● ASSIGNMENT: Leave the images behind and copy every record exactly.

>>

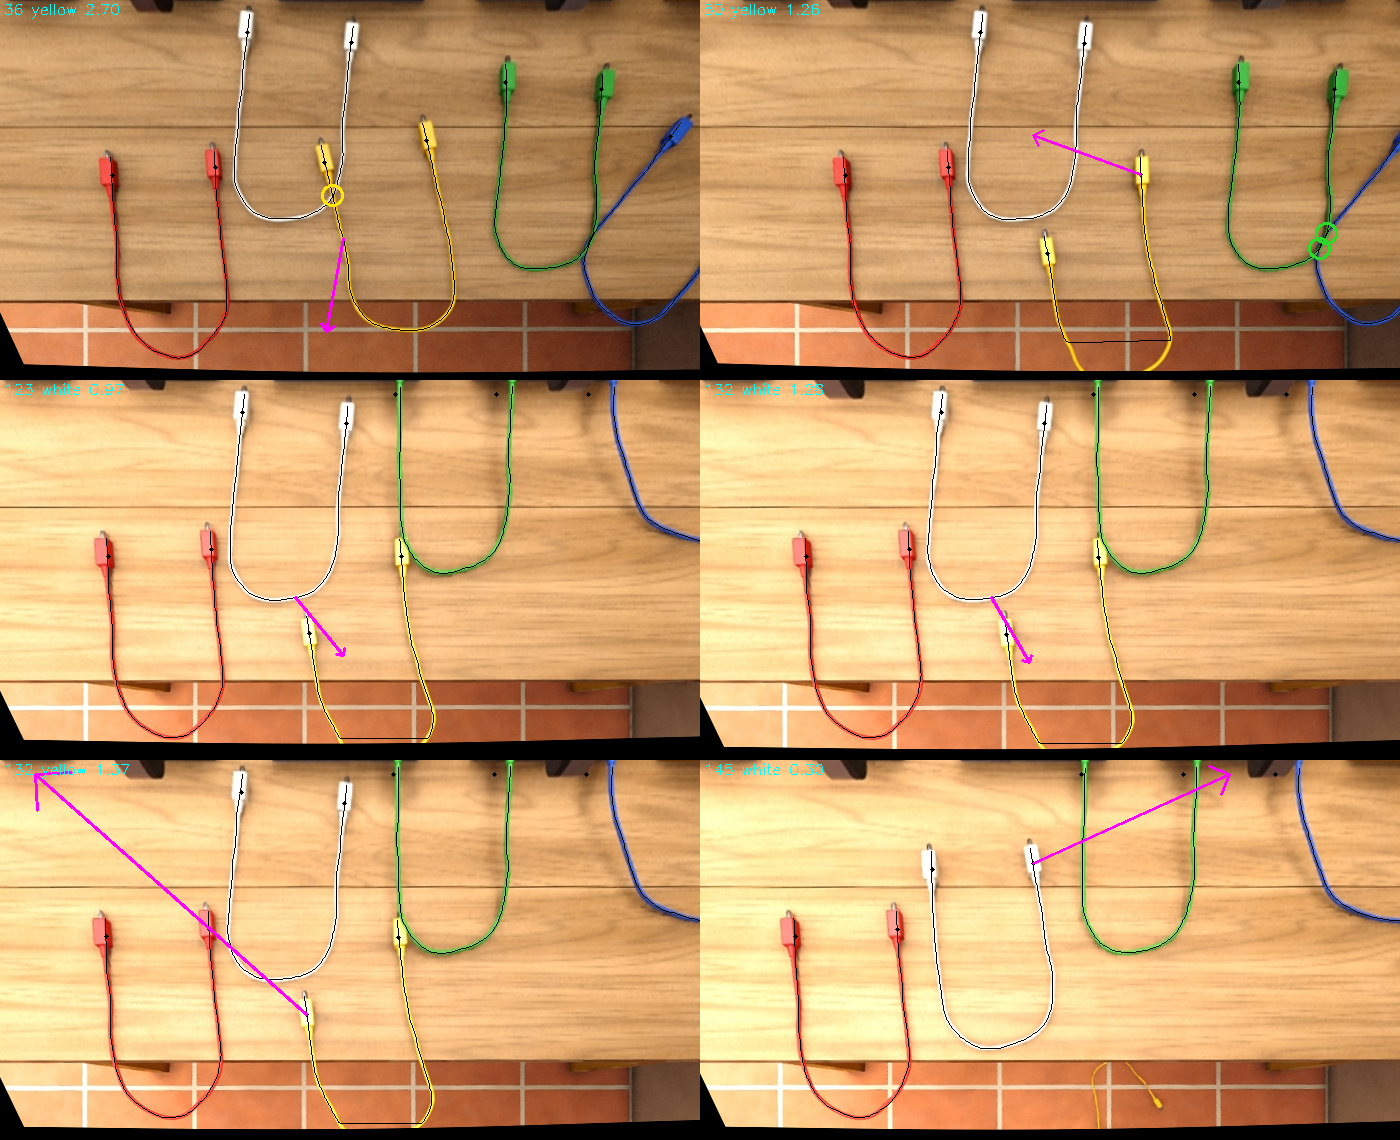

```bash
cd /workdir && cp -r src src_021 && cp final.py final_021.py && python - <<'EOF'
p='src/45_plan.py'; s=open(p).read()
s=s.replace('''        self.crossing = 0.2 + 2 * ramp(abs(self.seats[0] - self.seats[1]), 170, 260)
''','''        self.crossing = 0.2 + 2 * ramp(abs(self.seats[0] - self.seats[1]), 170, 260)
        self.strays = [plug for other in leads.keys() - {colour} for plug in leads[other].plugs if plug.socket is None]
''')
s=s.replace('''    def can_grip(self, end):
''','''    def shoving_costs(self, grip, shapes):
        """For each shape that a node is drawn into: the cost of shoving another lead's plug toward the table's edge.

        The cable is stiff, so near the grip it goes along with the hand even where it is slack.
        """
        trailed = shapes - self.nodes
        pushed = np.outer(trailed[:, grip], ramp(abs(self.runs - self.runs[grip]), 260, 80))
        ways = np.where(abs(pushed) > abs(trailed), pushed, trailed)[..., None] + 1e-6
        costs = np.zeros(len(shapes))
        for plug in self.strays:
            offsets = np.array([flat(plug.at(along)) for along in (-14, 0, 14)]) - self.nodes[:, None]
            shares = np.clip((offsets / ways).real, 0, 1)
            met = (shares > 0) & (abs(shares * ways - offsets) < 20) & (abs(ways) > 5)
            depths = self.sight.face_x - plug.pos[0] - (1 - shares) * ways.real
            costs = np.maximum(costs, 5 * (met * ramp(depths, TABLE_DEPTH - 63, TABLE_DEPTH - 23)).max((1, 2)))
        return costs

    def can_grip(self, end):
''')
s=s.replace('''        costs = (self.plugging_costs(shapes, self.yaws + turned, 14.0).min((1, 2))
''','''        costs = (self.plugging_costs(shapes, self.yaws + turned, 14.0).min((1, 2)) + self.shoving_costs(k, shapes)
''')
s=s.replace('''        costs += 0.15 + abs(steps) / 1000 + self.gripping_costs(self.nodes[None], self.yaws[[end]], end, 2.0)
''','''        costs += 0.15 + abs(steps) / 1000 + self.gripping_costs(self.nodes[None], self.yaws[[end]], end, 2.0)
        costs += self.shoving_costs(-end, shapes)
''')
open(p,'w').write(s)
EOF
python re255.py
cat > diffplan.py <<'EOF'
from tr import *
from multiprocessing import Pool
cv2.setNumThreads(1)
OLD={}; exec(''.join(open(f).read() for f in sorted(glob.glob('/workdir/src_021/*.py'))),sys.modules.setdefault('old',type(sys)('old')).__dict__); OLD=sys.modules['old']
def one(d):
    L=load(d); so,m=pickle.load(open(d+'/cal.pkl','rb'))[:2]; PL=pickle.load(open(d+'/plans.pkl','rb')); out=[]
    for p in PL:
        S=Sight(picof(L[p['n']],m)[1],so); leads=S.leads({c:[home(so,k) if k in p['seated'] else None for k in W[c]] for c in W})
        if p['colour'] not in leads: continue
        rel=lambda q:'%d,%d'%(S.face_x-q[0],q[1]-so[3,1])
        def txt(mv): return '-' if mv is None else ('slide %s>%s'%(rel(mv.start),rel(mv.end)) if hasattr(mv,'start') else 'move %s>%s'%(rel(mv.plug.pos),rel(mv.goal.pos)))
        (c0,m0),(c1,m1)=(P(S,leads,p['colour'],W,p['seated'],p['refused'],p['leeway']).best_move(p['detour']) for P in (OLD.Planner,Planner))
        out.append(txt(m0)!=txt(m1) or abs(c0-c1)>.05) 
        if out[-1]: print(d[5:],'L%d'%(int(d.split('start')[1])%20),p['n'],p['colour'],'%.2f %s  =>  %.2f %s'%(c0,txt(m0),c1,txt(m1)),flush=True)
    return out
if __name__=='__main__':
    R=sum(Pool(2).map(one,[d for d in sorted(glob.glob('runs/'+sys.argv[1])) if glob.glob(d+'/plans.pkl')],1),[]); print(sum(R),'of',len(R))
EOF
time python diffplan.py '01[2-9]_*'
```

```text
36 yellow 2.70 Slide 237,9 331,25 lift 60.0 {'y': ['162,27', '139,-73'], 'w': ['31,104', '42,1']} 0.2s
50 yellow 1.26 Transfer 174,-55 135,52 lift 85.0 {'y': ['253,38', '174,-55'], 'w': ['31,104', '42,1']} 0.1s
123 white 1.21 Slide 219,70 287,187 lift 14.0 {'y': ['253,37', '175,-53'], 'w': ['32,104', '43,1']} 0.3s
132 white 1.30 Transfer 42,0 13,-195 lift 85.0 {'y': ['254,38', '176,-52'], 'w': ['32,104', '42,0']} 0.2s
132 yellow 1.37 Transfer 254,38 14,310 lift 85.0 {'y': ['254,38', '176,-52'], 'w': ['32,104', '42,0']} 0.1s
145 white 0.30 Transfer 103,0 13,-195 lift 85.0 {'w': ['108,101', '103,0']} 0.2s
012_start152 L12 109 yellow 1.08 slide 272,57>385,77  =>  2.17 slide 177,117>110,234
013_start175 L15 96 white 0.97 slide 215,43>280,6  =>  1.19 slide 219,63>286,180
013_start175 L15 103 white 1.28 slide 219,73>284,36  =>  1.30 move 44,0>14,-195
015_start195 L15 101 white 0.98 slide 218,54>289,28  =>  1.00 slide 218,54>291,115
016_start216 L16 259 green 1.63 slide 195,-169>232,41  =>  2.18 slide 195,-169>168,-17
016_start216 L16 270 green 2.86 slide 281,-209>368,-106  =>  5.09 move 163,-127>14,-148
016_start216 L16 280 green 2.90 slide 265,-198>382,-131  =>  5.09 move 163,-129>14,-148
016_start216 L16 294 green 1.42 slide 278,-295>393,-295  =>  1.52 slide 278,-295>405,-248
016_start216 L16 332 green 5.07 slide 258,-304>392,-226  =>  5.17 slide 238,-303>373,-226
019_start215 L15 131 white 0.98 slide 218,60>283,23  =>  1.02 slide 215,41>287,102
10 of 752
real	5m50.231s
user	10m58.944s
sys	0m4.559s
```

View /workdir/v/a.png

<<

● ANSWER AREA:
```bash
cd /workdir && cp -r src src_021 && cp final.py final_021.py && python - <<'EOF'
p='src/45_plan.py'; s=open(p).read()
s=s.replace('''        self.crossing = 0.2 + 2 * ramp(abs(self.seats[0] - self.seats[1]), 170, 260)
''','''        self.crossing = 0.2 + 2 * ramp(abs(self.seats[0] - self.seats[1]), 170, 260)
        self.strays = [plug for other in leads.keys() - {colour} for plug in leads[other].plugs if plug.socket is None]
''')
s=s.replace('''    def can_grip(self, end):
''','''    def shoving_costs(self, grip, shapes):
        """For each shape that a node is drawn into: the cost of shoving another lead's plug toward the table's edge.

        The cable is stiff, so near the grip it goes along with the hand even where it is slack.
        """
        trailed = shapes - self.nodes
        pushed = np.outer(trailed[:, grip], ramp(abs(self.runs - self.runs[grip]), 260, 80))
        ways = np.where(abs(pushed) > abs(trailed), pushed, trailed)[..., None] + 1e-6
        costs = np.zeros(len(shapes))
        for plug in self.strays:
            offsets = np.array([flat(plug.at(along)) for along in (-14, 0, 14)]) - self.nodes[:, None]
            shares = np.clip((offsets / ways).real, 0, 1)
            met = (shares > 0) & (abs(shares * ways - offsets) < 20) & (abs(ways) > 5)
            depths = self.sight.face_x - plug.pos[0] - (1 - shares) * ways.real
            costs = np.maximum(costs, 5 * (met * ramp(depths, TABLE_DEPTH - 63, TABLE_DEPTH - 23)).max((1, 2)))
        return costs

    def can_grip(self, end):
''')
s=s.replace('''        costs = (self.plugging_costs(shapes, self.yaws + turned, 14.0).min((1, 2))
''','''        costs = (self.plugging_costs(shapes, self.yaws + turned, 14.0).min((1, 2)) + self.shoving_costs(k, shapes)
''')
s=s.replace('''        costs += 0.15 + abs(steps) / 1000 + self.gripping_costs(self.nodes[None], self.yaws[[end]], end, 2.0)
''','''        costs += 0.15 + abs(steps) / 1000 + self.gripping_costs(self.nodes[None], self.yaws[[end]], end, 2.0)
        costs += self.shoving_costs(-end, shapes)
''')
open(p,'w').write(s)
EOF
python re255.py
cat > diffplan.py <<'EOF'
from tr import *
from multiprocessing import Pool
cv2.setNumThreads(1)
OLD={}; exec(''.join(open(f).read() for f in sorted(glob.glob('/workdir/src_021/*.py'))),sys.modules.setdefault('old',type(sys)('old')).__dict__); OLD=sys.modules['old']
def one(d):
    L=load(d); so,m=pickle.load(open(d+'/cal.pkl','rb'))[:2]; PL=pickle.load(open(d+'/plans.pkl','rb')); out=[]
    for p in PL:
        S=Sight(picof(L[p['n']],m)[1],so); leads=S.leads({c:[home(so,k) if k in p['seated'] else None for k in W[c]] for c in W})
        if p['colour'] not in leads: continue
        rel=lambda q:'%d,%d'%(S.face_x-q[0],q[1]-so[3,1])
        def txt(mv): return '-' if mv is None else ('slide %s>%s'%(rel(mv.start),rel(mv.end)) if hasattr(mv,'start') else 'move %s>%s'%(rel(mv.plug.pos),rel(mv.goal.pos)))
        (c0,m0),(c1,m1)=(P(S,leads,p['colour'],W,p['seated'],p['refused'],p['leeway']).best_move(p['detour']) for P in (OLD.Planner,Planner))
        out.append(txt(m0)!=txt(m1) or abs(c0-c1)>.05) 
        if out[-1]: print(d[5:],'L%d'%(int(d.split('start')[1])%20),p['n'],p['colour'],'%.2f %s  =>  %.2f %s'%(c0,txt(m0),c1,txt(m1)),flush=True)
    return out
if __name__=='__main__':
    R=sum(Pool(2).map(one,[d for d in sorted(glob.glob('runs/'+sys.argv[1])) if glob.glob(d+'/plans.pkl')],1),[]); print(sum(R),'of',len(R))
EOF
time python diffplan.py '01[2-9]_*'
```

```text
36 yellow 2.70 Slide 237,9 331,25 lift 60.0 {'y': ['162,27', '139,-73'], 'w': ['31,104', '42,1']} 0.2s
50 yellow 1.26 Transfer 174,-55 135,52 lift 85.0 {'y': ['253,38', '174,-55'], 'w': ['31,104', '42,1']} 0.1s
123 white 1.21 Slide 219,70 287,187 lift 14.0 {'y': ['253,37', '175,-53'], 'w': ['32,104', '43,1']} 0.3s
132 white 1.30 Transfer 42,0 13,-195 lift 85.0 {'y': ['254,38', '176,-52'], 'w': ['32,104', '42,0']} 0.2s
132 yellow 1.37 Transfer 254,38 14,310 lift 85.0 {'y': ['254,38', '176,-52'], 'w': ['32,104', '42,0']} 0.1s
145 white 0.30 Transfer 103,0 13,-195 lift 85.0 {'w': ['108,101', '103,0']} 0.2s
012_start152 L12 109 yellow 1.08 slide 272,57>385,77  =>  2.17 slide 177,117>110,234
013_start175 L15 96 white 0.97 slide 215,43>280,6  =>  1.19 slide 219,63>286,180
013_start175 L15 103 white 1.28 slide 219,73>284,36  =>  1.30 move 44,0>14,-195
015_start195 L15 101 white 0.98 slide 218,54>289,28  =>  1.00 slide 218,54>291,115
016_start216 L16 259 green 1.63 slide 195,-169>232,41  =>  2.18 slide 195,-169>168,-17
016_start216 L16 270 green 2.86 slide 281,-209>368,-106  =>  5.09 move 163,-127>14,-148
016_start216 L16 280 green 2.90 slide 265,-198>382,-131  =>  5.09 move 163,-129>14,-148
016_start216 L16 294 green 1.42 slide 278,-295>393,-295  =>  1.52 slide 278,-295>405,-248
016_start216 L16 332 green 5.07 slide 258,-304>392,-226  =>  5.17 slide 238,-303>373,-226
019_start215 L15 131 white 0.98 slide 218,60>283,23  =>  1.02 slide 215,41>287,102
10 of 752
real	5m50.231s
user	10m58.944s
sys	0m4.559s
```

View /workdir/v/a.png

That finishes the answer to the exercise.